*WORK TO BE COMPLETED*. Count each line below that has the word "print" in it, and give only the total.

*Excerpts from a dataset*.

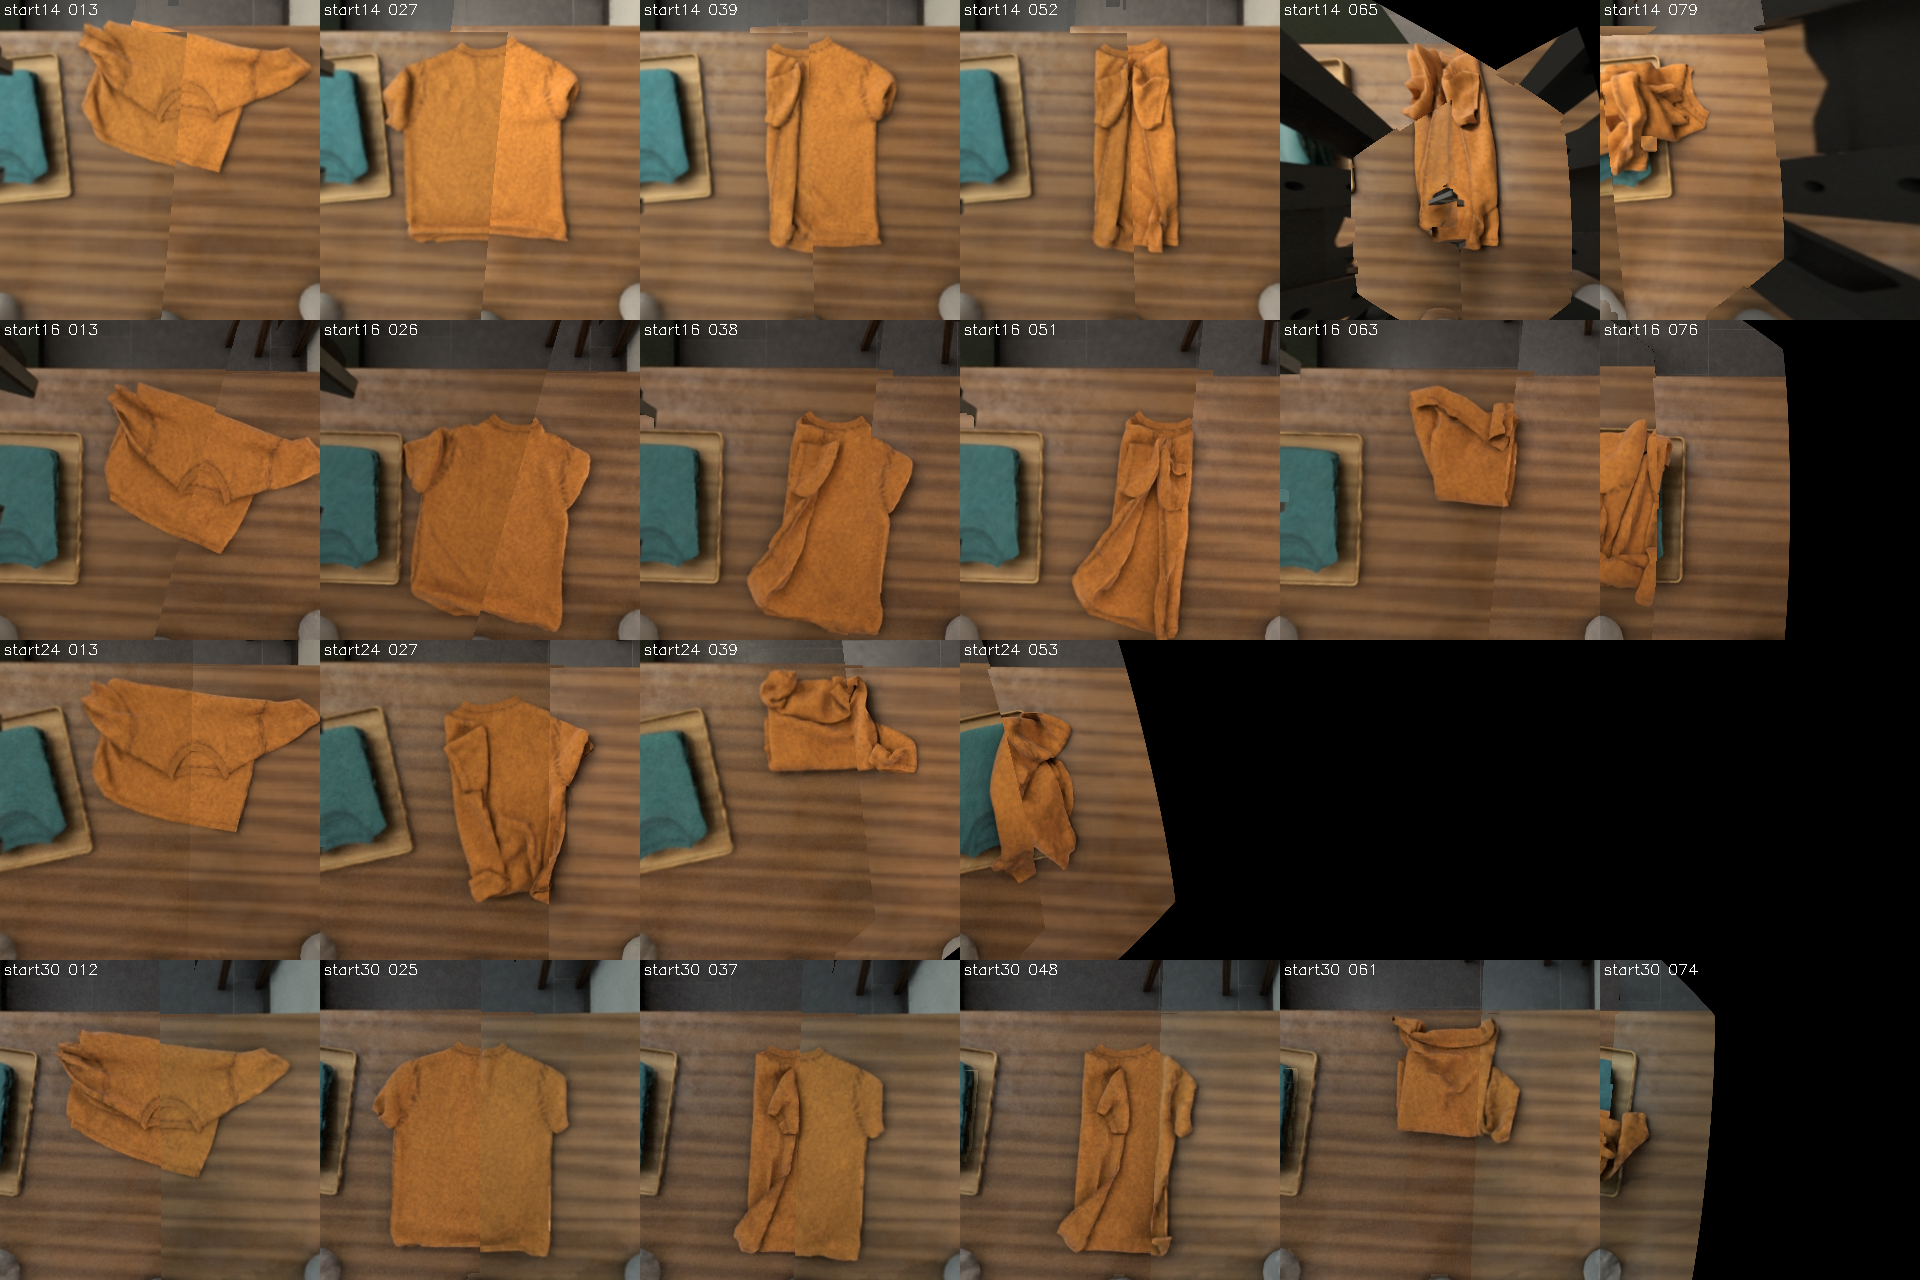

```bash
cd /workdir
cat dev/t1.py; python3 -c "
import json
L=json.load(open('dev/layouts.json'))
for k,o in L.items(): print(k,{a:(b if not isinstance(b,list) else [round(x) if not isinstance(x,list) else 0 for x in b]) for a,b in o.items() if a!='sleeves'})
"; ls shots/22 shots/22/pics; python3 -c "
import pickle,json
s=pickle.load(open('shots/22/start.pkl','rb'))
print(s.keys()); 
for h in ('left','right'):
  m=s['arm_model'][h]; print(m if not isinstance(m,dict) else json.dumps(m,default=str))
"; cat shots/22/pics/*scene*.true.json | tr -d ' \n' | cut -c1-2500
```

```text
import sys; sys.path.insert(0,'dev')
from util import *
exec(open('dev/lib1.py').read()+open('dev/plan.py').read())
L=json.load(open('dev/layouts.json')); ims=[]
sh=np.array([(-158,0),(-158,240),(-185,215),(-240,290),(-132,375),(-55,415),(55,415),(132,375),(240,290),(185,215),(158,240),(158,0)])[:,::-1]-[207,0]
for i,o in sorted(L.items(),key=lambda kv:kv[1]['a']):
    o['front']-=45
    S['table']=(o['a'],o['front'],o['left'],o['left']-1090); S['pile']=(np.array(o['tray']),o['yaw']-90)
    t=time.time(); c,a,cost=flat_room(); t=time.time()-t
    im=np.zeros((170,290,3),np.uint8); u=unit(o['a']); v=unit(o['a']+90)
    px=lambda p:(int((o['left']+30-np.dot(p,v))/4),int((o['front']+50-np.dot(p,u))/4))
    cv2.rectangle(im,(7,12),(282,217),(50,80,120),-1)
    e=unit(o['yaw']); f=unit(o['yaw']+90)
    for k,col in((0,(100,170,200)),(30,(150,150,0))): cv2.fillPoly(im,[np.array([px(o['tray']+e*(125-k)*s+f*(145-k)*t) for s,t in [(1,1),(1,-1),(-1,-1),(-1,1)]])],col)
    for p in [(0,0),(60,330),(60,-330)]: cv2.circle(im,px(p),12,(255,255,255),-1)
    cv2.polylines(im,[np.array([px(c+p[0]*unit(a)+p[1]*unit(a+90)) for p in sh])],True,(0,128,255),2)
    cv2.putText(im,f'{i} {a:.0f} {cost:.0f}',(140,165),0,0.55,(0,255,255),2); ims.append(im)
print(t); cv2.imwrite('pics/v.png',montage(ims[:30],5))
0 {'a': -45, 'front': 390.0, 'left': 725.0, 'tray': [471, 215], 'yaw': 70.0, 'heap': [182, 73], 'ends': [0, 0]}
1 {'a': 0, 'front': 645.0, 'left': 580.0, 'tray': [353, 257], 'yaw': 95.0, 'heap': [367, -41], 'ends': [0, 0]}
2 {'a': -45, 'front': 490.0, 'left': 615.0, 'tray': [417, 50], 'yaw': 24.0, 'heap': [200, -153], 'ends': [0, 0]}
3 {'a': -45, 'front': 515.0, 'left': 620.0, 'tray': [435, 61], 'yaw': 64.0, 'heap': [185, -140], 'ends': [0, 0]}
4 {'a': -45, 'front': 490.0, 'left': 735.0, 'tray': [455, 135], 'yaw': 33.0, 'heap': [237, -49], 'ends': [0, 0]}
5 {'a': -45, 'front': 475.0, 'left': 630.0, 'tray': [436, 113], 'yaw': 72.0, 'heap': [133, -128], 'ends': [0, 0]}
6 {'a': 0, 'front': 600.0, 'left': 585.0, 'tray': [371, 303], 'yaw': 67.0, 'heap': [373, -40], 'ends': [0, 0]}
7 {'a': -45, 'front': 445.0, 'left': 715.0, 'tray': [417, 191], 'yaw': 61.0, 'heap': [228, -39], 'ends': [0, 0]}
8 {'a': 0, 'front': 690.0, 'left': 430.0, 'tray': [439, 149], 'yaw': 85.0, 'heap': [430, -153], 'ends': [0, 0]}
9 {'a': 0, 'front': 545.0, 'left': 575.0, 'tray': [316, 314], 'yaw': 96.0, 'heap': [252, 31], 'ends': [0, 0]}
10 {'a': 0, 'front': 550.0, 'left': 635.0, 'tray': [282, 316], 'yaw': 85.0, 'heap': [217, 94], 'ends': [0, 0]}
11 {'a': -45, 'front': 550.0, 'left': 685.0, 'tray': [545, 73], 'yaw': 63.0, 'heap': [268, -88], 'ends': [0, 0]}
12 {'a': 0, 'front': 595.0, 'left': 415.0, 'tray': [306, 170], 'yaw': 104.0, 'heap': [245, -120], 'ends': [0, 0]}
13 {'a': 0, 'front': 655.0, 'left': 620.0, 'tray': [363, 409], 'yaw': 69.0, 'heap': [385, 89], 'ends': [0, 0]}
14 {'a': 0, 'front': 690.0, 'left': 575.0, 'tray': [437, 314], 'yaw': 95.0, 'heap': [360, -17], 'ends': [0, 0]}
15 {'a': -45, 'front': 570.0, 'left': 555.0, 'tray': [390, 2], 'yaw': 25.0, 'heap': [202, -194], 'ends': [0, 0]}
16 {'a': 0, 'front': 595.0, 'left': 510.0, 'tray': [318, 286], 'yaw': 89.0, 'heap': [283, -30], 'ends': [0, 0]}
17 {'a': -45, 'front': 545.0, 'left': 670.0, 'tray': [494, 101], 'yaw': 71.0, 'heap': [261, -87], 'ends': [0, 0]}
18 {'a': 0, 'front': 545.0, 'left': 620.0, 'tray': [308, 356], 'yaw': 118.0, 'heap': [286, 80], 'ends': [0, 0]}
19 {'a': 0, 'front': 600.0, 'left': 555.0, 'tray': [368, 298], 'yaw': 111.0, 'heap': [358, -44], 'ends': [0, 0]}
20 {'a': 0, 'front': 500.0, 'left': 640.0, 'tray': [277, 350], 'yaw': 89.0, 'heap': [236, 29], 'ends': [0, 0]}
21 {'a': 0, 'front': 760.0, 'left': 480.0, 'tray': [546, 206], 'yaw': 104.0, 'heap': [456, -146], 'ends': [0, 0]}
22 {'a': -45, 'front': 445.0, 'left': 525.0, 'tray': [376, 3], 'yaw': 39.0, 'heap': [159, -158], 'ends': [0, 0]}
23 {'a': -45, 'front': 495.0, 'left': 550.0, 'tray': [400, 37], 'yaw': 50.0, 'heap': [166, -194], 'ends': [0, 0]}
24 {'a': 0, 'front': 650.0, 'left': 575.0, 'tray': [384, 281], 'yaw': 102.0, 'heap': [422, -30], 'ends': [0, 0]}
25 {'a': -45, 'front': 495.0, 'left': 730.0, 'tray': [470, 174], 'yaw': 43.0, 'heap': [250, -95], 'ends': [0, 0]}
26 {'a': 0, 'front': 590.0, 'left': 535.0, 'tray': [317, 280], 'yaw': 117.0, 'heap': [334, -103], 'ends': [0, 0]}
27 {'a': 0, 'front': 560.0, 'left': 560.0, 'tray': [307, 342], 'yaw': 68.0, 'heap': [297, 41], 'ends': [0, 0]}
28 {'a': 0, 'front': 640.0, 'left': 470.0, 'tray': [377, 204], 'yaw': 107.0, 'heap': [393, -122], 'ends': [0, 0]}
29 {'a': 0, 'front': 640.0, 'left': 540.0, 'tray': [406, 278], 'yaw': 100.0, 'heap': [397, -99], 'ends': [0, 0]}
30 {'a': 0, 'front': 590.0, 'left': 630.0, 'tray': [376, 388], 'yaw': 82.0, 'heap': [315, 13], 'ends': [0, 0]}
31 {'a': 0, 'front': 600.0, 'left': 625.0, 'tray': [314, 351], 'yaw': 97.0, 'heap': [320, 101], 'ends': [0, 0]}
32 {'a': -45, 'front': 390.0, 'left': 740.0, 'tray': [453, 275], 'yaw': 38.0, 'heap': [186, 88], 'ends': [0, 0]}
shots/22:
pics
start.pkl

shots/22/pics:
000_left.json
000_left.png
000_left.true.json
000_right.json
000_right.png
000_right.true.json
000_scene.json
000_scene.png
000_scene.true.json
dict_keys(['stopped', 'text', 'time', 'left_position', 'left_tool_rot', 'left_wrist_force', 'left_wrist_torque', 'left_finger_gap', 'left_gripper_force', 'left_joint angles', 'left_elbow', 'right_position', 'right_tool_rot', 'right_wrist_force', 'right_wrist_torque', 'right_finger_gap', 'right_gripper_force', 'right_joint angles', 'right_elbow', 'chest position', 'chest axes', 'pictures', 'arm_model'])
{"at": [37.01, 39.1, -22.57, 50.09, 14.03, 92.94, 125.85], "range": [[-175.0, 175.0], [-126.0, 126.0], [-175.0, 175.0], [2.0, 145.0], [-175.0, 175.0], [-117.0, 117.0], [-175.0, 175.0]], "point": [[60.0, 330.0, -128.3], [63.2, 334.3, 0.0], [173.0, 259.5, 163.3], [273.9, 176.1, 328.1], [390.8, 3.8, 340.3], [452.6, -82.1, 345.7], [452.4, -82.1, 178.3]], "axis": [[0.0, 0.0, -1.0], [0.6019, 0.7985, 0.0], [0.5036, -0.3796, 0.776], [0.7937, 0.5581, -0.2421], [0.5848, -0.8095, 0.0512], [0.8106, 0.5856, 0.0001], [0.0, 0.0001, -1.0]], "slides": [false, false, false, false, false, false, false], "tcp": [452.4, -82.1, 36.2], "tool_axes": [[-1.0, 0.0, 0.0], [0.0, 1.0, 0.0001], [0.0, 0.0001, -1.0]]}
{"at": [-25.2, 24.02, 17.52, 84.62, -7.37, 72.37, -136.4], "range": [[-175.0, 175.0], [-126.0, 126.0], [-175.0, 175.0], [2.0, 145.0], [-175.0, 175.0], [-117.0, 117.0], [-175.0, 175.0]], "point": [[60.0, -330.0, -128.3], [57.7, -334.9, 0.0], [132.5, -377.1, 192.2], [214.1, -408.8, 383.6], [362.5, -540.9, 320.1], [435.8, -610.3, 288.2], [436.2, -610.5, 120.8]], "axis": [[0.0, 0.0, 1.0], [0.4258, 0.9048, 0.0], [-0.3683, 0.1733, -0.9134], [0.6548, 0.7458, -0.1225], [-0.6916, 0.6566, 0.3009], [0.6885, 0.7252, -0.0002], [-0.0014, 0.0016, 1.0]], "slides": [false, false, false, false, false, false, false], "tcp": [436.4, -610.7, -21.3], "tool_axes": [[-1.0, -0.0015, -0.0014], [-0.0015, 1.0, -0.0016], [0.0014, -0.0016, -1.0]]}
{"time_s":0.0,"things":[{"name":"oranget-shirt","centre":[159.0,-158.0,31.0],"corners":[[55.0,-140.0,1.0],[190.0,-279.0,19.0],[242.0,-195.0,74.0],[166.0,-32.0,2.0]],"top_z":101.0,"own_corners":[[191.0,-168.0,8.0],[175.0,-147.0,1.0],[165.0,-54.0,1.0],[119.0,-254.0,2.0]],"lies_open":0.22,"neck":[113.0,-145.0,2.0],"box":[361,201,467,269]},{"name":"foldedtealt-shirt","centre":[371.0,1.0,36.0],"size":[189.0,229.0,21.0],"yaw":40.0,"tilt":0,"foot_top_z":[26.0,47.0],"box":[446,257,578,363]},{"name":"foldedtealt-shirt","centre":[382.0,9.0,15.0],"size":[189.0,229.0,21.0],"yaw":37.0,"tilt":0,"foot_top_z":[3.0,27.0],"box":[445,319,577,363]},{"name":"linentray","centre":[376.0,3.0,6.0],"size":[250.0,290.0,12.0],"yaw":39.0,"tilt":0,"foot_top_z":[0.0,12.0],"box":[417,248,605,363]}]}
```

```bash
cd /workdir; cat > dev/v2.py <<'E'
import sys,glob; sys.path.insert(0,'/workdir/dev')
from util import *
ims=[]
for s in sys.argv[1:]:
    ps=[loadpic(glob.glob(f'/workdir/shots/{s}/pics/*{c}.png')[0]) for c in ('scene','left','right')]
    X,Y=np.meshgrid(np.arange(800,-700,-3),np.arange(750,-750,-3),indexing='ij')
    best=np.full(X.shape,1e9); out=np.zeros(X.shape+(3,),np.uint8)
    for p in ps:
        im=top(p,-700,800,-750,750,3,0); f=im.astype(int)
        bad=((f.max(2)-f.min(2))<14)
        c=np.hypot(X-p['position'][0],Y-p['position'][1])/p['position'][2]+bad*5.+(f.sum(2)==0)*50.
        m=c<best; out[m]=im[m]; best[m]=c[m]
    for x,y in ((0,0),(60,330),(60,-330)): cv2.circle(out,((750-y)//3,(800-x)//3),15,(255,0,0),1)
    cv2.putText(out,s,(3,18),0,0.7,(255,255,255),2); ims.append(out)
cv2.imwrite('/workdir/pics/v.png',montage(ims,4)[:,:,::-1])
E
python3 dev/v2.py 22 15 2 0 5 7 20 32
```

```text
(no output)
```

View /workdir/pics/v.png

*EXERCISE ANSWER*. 4